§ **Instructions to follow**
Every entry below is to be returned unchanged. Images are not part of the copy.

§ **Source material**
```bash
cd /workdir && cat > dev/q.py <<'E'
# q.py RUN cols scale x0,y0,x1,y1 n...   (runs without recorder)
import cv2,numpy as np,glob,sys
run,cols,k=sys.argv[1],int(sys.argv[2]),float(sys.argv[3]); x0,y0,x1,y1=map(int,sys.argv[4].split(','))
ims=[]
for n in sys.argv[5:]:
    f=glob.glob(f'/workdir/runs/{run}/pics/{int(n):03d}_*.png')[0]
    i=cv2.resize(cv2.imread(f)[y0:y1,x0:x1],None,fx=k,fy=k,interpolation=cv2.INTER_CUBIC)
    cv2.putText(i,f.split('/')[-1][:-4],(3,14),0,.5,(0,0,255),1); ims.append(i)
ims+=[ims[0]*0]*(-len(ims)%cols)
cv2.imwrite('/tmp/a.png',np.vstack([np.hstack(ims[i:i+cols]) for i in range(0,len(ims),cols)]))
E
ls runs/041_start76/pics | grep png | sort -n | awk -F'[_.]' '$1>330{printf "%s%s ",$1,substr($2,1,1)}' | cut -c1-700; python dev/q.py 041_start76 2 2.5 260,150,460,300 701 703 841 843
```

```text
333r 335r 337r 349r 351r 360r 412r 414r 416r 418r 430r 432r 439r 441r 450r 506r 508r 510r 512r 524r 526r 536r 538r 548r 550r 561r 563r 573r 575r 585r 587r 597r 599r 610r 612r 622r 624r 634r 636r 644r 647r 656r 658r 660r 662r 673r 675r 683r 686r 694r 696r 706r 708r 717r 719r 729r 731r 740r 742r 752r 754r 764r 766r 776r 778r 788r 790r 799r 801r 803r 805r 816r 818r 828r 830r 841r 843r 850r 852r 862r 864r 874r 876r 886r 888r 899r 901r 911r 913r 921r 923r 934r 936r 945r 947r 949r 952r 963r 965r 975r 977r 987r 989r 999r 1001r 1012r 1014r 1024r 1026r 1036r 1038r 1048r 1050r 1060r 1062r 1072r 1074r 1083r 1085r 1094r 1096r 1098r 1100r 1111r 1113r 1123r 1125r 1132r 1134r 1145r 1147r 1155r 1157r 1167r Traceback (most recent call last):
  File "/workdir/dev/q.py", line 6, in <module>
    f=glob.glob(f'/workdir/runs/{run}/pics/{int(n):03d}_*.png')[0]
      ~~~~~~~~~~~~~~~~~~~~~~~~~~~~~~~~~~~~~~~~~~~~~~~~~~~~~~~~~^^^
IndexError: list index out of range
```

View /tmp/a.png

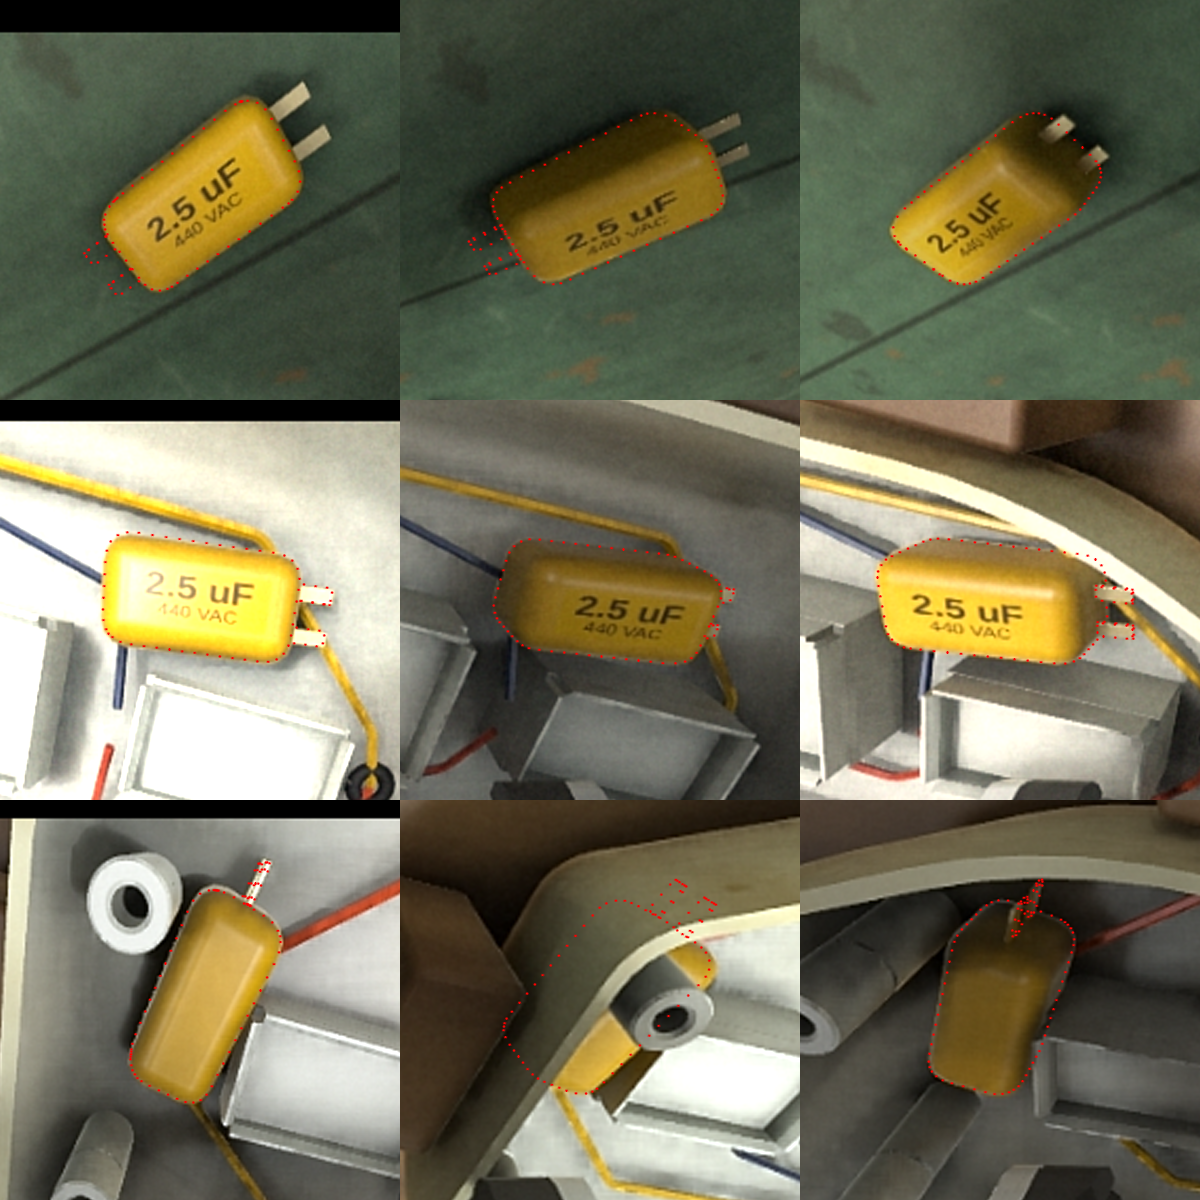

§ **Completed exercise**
```bash
cd /workdir && cat > dev/q.py <<'E'
# q.py RUN cols scale x0,y0,x1,y1 n...   (runs without recorder)
import cv2,numpy as np,glob,sys
run,cols,k=sys.argv[1],int(sys.argv[2]),float(sys.argv[3]); x0,y0,x1,y1=map(int,sys.argv[4].split(','))
ims=[]
for n in sys.argv[5:]:
    f=glob.glob(f'/workdir/runs/{run}/pics/{int(n):03d}_*.png')[0]
    i=cv2.resize(cv2.imread(f)[y0:y1,x0:x1],None,fx=k,fy=k,interpolation=cv2.INTER_CUBIC)
    cv2.putText(i,f.split('/')[-1][:-4],(3,14),0,.5,(0,0,255),1); ims.append(i)
ims+=[ims[0]*0]*(-len(ims)%cols)
cv2.imwrite('/tmp/a.png',np.vstack([np.hstack(ims[i:i+cols]) for i in range(0,len(ims),cols)]))
E
ls runs/041_start76/pics | grep png | sort -n | awk -F'[_.]' '$1>330{printf "%s%s ",$1,substr($2,1,1)}' | cut -c1-700; python dev/q.py 041_start76 2 2.5 260,150,460,300 701 703 841 843
```

```text
333r 335r 337r 349r 351r 360r 412r 414r 416r 418r 430r 432r 439r 441r 450r 506r 508r 510r 512r 524r 526r 536r 538r 548r 550r 561r 563r 573r 575r 585r 587r 597r 599r 610r 612r 622r 624r 634r 636r 644r 647r 656r 658r 660r 662r 673r 675r 683r 686r 694r 696r 706r 708r 717r 719r 729r 731r 740r 742r 752r 754r 764r 766r 776r 778r 788r 790r 799r 801r 803r 805r 816r 818r 828r 830r 841r 843r 850r 852r 862r 864r 874r 876r 886r 888r 899r 901r 911r 913r 921r 923r 934r 936r 945r 947r 949r 952r 963r 965r 975r 977r 987r 989r 999r 1001r 1012r 1014r 1024r 1026r 1036r 1038r 1048r 1050r 1060r 1062r 1072r 1074r 1083r 1085r 1094r 1096r 1098r 1100r 1111r 1113r 1123r 1125r 1132r 1134r 1145r 1147r 1155r 1157r 1167r Traceback (most recent call last):
  File "/workdir/dev/q.py", line 6, in <module>
    f=glob.glob(f'/workdir/runs/{run}/pics/{int(n):03d}_*.png')[0]
      ~~~~~~~~~~~~~~~~~~~~~~~~~~~~~~~~~~~~~~~~~~~~~~~~~~~~~~~~~^^^
IndexError: list index out of range
```

View /tmp/a.png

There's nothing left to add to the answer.